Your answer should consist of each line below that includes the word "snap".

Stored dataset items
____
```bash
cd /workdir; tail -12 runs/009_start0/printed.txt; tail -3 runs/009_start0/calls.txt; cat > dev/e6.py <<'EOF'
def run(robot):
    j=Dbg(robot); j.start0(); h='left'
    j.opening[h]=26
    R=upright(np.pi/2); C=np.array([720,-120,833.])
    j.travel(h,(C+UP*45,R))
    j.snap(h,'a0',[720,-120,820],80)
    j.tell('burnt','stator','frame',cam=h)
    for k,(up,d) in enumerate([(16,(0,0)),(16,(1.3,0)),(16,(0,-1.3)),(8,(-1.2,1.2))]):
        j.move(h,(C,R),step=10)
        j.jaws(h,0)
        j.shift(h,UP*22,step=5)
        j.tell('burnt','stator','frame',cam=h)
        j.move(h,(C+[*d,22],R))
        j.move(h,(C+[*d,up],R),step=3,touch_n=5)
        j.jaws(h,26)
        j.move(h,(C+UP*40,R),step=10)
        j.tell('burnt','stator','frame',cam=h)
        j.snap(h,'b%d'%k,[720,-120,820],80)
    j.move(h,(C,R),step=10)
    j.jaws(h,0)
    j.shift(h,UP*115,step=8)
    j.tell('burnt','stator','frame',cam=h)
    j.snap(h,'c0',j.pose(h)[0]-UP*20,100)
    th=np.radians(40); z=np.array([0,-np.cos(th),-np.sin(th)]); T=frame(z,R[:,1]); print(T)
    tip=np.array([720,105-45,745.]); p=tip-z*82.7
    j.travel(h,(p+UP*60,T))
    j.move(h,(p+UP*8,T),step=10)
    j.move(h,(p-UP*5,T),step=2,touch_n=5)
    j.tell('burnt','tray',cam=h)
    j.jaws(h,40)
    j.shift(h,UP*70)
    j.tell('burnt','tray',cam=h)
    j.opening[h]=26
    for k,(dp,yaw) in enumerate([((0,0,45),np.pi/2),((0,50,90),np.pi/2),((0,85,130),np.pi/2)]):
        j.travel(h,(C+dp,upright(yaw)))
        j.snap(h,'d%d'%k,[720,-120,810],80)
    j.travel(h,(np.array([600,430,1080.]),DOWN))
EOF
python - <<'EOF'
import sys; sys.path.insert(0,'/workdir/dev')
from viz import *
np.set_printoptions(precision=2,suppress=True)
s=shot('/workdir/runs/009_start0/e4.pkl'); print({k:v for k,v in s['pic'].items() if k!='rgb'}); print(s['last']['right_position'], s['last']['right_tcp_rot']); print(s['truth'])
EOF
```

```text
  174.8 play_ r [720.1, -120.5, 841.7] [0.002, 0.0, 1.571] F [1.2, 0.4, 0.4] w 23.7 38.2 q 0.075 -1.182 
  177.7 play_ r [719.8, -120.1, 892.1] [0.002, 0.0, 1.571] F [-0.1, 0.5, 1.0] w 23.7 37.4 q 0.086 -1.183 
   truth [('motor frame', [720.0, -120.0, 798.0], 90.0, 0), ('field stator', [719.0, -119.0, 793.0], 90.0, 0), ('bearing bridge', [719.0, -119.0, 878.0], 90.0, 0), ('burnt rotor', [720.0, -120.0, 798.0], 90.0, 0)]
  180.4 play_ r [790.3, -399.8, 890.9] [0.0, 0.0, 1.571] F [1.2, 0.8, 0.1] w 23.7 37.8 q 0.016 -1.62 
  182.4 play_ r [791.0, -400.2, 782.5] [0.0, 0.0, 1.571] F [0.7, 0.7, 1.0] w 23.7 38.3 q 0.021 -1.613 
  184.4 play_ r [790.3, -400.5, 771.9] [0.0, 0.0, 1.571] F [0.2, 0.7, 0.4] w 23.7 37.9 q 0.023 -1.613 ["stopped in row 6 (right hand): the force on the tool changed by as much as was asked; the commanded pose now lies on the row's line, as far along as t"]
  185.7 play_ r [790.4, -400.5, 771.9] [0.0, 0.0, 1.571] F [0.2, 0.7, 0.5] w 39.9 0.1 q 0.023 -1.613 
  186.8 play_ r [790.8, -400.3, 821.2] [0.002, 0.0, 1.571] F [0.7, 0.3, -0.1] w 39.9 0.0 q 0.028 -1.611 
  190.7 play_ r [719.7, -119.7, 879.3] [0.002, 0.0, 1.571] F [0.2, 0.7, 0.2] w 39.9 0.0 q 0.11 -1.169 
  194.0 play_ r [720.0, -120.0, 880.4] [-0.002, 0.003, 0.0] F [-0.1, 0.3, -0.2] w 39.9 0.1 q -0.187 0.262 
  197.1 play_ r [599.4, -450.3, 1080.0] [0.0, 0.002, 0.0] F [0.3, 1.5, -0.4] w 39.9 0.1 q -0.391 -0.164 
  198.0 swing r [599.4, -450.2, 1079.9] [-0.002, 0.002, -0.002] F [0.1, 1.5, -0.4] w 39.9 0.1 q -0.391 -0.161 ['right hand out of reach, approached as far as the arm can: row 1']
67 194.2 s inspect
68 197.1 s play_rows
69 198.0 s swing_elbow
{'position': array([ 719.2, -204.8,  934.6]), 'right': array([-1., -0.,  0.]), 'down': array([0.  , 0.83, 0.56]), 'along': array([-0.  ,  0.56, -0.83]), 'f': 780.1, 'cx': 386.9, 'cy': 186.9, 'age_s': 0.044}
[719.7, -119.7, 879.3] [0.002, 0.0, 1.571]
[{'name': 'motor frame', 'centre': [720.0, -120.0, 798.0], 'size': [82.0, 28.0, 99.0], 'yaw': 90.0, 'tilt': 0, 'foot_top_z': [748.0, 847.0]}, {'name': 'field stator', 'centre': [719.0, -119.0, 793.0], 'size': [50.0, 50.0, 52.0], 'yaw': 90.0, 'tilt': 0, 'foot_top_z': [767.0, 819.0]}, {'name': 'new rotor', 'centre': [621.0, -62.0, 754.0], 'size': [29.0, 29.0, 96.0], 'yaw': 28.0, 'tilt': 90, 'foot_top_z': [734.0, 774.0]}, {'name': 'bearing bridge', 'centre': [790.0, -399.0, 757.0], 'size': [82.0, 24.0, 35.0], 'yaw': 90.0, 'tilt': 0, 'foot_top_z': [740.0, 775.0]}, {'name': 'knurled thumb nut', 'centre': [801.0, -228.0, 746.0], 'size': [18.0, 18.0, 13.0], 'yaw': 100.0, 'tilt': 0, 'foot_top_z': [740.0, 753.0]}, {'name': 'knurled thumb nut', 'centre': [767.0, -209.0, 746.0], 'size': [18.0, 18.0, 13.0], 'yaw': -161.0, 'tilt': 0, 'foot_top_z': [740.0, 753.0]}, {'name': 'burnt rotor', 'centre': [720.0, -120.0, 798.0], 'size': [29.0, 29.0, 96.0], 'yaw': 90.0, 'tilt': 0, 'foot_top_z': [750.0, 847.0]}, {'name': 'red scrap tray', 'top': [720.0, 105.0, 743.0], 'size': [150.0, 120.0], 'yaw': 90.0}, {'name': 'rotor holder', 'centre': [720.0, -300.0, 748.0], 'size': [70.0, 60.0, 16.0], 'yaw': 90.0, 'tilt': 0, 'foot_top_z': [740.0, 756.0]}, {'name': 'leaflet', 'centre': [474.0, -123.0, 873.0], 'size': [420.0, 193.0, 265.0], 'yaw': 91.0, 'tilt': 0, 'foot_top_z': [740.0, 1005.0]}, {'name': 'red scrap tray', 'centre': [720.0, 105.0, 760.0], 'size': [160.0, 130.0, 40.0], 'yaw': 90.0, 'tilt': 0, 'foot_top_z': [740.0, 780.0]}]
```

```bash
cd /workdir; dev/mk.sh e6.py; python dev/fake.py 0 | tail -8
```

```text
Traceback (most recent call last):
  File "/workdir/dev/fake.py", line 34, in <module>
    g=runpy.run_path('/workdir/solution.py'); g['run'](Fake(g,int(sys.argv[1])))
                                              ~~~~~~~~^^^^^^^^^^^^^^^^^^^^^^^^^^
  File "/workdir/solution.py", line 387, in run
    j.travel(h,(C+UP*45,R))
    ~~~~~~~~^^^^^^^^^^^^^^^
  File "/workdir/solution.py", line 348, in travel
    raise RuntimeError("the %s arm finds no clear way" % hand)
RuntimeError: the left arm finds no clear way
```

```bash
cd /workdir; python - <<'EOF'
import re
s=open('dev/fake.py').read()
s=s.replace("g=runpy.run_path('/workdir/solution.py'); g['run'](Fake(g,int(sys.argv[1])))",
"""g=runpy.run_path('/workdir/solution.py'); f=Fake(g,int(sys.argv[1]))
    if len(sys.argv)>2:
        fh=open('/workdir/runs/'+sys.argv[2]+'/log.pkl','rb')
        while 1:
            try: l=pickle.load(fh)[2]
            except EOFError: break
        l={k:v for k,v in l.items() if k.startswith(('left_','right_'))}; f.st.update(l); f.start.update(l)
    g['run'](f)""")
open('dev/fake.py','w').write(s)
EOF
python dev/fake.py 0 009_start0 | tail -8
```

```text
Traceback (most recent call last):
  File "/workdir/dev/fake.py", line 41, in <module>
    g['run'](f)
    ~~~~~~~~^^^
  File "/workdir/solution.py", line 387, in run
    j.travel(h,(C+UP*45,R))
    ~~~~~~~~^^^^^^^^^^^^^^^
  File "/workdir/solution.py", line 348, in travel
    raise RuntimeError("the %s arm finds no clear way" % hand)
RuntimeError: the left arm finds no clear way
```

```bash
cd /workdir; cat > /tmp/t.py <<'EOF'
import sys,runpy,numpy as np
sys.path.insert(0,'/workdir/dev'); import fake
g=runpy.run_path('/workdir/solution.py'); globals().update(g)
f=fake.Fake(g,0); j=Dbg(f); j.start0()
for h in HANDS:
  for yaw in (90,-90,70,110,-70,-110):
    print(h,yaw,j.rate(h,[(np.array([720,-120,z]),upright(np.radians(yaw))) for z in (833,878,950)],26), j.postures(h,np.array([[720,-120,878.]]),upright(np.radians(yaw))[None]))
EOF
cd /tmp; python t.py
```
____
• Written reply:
    j.snap(h,'a0',[720,-120,820],80)
        j.snap(h,'b%d'%k,[720,-120,820],80)
    j.snap(h,'c0',j.pose(h)[0]-UP*20,100)
        j.snap(h,'d%d'%k,[720,-120,810],80)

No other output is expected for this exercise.